Soon after, Julius and his wife organize a party and hire Amelia's roommate, Joy O'Keefe, and her boyfriend, Dusty Rhodes, to provide an evening of innovative classical and swing music. At the party, Amelia confesses everything to Mrs. Malette, and then plays swing violin with the band, shocking Julius and her teacher. The music critic at the party, however, is impressed, which gives her new style legitimacy. When Amelia learns that Dusty "borrowed" her check, and how that must have looked to Tony, she demands that Dusty explain to Tony what had been going on. Afterwards, Tony approaches Amelia in the garden, apologizes for his suspicions, and kisses her passionately.

==Production==

===Screenplay===
My Love Came Back is based on the Austrian film Episode, which was directed by Walter Reisch and starred Paula Wessely and Karl Ludwig Diehl. Episode was in fact a sequel to another Austrian film, Maskerade—which was remade by MGM in 1935 under the title Escapade. The working titles for My Love Came Back were Episode, Men on Her Mind, and Two Loves Have I.

===Soundtrack===
- "Overture" from Orpheus in the Underworld (Jacques Offenbach) performed by the student orchestra
- "Hungarian Rhapsody No. 2 in C Sharp Minor" (Franz Liszt) played on a record, swing version performed by Dusty (piano) and Amelia (violin)
- "Long, Long Ago" (Thomas Haynes Bayley) played when Julius tells Clara he has to go out
- "Wedding March" from A Midsummer Night's Dream, Op. 61 (Felix Mendelssohn-Bartholdy) played on piano by Valerie and Paul
- "An der schönen, blauen Donau (On the Beautiful Blue Danube), Op. 314" (Johann Strauß) played at the Beaux Arts Ballroom, played by Clara (harp), Julius (bass violin), and Valerie and Paul (piano)
- "Pizzicato Polka" (Johann Strauß and Josef Strauß) played at the Beaux Arts Ballroom
- "Geschichten aus dem Wienerwald (Tales from the Vienna Woods), Op. 325" (Johann Strauß) played at the Beaux Arts Ballroom
- "Mazurka in G" (Henryk Wieniawski) played at the Beaux Arts Ballroom
- "Romantic Waltz" (Joseph Lanner) played at the Beaux Arts Ballroom
- "Ein Herz, ein Sinn (One Heart, One Mind), Op. 323" (Johann Strauß) played at the Beaux Arts Ballroom
- "Wein, weib und Gesang (Wine, Women and Song), Op. 333" (Johann Strauß) played at the Beaux Arts Ballroom
- "Nocturne No. 10 in A Flat, Op. 32 No. 2" (Frédéric Chopin) swing version played at the party
- "Violin Concerto in E Minor, Op. 64" (Felix Mendelssohn-Bartholdy) played at the party by Amelia (violin), swing version played by Dusty and his band
- "Neapolitan Nights" (J.S. Zamecnik) played on the accordion during the first restaurant scene
- "The Rose in Her Hair" (Harry Warren) played on the accordion during the second restaurant scene

==Critical response==
In his review for The New York Times, Bosley Crowther gave the film a positive review, calling it "a featherlight frolic, a rollicking roundelay of deliciously pointed nonsense". Crowther praised Kurt Bernhardt for his directing the film "in a spirit of pure delight", and Ivan Goff, Robert Buckner, and Earl Baldwin for their effervescent writing. Crowther also praised the cast for their "gayly scampering performance", noting:

As the compromised young heroine of the show, Miss De Havilland plays the part with pace and wit. Mr. Lynn is briskly present, Eddie Albert is practically perfect as the young zany of swing who intermittently thinks of suicide. The rest of the cast is in excellent order. But as the elderly gentleman who feels his youth coming back Mr. Winninger almost steals the show. He's an innocent at heart, even in a naughty escapade.

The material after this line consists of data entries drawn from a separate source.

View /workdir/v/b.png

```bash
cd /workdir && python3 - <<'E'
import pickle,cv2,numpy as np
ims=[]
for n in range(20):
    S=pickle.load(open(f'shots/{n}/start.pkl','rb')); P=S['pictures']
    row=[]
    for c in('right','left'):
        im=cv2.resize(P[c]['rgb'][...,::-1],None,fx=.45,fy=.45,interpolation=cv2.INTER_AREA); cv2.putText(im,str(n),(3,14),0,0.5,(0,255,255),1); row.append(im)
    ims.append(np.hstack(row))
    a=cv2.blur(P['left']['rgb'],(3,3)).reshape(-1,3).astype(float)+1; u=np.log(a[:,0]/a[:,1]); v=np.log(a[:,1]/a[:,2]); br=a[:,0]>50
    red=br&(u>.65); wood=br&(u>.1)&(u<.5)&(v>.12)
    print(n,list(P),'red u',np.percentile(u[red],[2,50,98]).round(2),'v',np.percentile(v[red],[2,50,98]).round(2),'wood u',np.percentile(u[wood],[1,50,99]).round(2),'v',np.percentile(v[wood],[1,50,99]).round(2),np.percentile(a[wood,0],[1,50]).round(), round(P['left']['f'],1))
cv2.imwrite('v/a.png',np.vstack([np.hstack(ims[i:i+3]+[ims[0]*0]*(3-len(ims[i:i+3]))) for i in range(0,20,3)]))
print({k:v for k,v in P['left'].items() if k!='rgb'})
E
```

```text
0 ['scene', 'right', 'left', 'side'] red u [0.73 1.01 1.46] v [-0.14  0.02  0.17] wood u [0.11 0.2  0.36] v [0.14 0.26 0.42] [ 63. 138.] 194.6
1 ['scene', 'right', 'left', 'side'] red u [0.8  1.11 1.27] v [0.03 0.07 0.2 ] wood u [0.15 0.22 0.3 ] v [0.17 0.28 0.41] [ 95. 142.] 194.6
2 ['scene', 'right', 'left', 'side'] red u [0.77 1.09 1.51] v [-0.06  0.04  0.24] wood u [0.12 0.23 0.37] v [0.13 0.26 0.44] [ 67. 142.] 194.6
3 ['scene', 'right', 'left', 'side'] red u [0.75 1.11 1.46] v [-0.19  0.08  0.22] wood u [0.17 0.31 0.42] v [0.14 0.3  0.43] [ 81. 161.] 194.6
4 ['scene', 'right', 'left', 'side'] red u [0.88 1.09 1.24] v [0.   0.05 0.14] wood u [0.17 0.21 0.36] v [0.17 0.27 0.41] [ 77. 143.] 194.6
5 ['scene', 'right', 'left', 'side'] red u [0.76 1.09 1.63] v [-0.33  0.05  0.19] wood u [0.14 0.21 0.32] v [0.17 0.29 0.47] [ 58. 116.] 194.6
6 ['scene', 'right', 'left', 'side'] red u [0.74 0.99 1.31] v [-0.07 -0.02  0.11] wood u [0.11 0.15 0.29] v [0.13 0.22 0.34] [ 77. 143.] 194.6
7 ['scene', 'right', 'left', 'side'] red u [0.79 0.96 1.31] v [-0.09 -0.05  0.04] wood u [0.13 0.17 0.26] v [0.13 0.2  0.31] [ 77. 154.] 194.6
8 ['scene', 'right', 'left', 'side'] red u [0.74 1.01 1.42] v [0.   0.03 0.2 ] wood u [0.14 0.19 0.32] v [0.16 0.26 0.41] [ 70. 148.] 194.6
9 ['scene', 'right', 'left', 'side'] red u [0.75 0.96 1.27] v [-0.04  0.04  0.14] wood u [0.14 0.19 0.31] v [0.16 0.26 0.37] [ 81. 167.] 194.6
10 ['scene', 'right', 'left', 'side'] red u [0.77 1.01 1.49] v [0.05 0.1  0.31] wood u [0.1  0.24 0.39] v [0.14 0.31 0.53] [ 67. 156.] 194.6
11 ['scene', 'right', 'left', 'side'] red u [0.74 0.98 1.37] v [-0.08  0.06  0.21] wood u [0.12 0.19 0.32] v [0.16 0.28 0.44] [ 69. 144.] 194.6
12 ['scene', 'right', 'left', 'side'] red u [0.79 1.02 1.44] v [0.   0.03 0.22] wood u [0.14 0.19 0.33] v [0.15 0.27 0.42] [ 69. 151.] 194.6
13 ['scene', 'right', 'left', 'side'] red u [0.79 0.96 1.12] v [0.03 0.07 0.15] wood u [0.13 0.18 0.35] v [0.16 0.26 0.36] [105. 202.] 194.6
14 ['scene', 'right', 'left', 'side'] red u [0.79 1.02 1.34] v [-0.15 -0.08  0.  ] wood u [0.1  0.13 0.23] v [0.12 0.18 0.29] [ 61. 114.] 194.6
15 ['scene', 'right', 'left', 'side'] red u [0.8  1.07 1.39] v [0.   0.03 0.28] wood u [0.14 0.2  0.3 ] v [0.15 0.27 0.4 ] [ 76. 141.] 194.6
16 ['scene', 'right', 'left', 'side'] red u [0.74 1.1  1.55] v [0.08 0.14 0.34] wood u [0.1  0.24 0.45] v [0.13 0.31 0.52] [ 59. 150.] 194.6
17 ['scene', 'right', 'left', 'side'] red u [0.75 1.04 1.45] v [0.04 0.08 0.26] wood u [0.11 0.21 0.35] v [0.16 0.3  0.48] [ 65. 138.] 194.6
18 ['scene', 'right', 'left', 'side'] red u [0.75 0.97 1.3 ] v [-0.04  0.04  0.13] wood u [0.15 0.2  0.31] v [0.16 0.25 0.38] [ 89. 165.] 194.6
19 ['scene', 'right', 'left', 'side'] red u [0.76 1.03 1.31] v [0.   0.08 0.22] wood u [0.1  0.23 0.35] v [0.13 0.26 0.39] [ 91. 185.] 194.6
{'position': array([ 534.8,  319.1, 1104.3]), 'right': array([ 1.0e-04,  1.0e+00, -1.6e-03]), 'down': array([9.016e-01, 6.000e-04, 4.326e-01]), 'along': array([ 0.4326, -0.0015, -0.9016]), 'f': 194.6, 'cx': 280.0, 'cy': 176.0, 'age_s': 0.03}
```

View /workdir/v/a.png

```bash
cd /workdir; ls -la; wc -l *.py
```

Crowther concluded that the film was as "refreshing as a gin fizz on a hot day".

In the New Masses review, published on July 30, 1940, the reviewer wrote that the film takes the "comedy of mistaken intentions" genre and returns some of the "freshness and spontaneity" of the original idea. The review continues:

Under Kurt Bernhardt's direction the fable gets off to a slow start, gradually picks up momentum and humorous incident as it moves along. Most of the credit for the humor should go to Charles Winninger's effective handling of the old man Malette. He's a genuine comic ... neither overplays nor overmugs.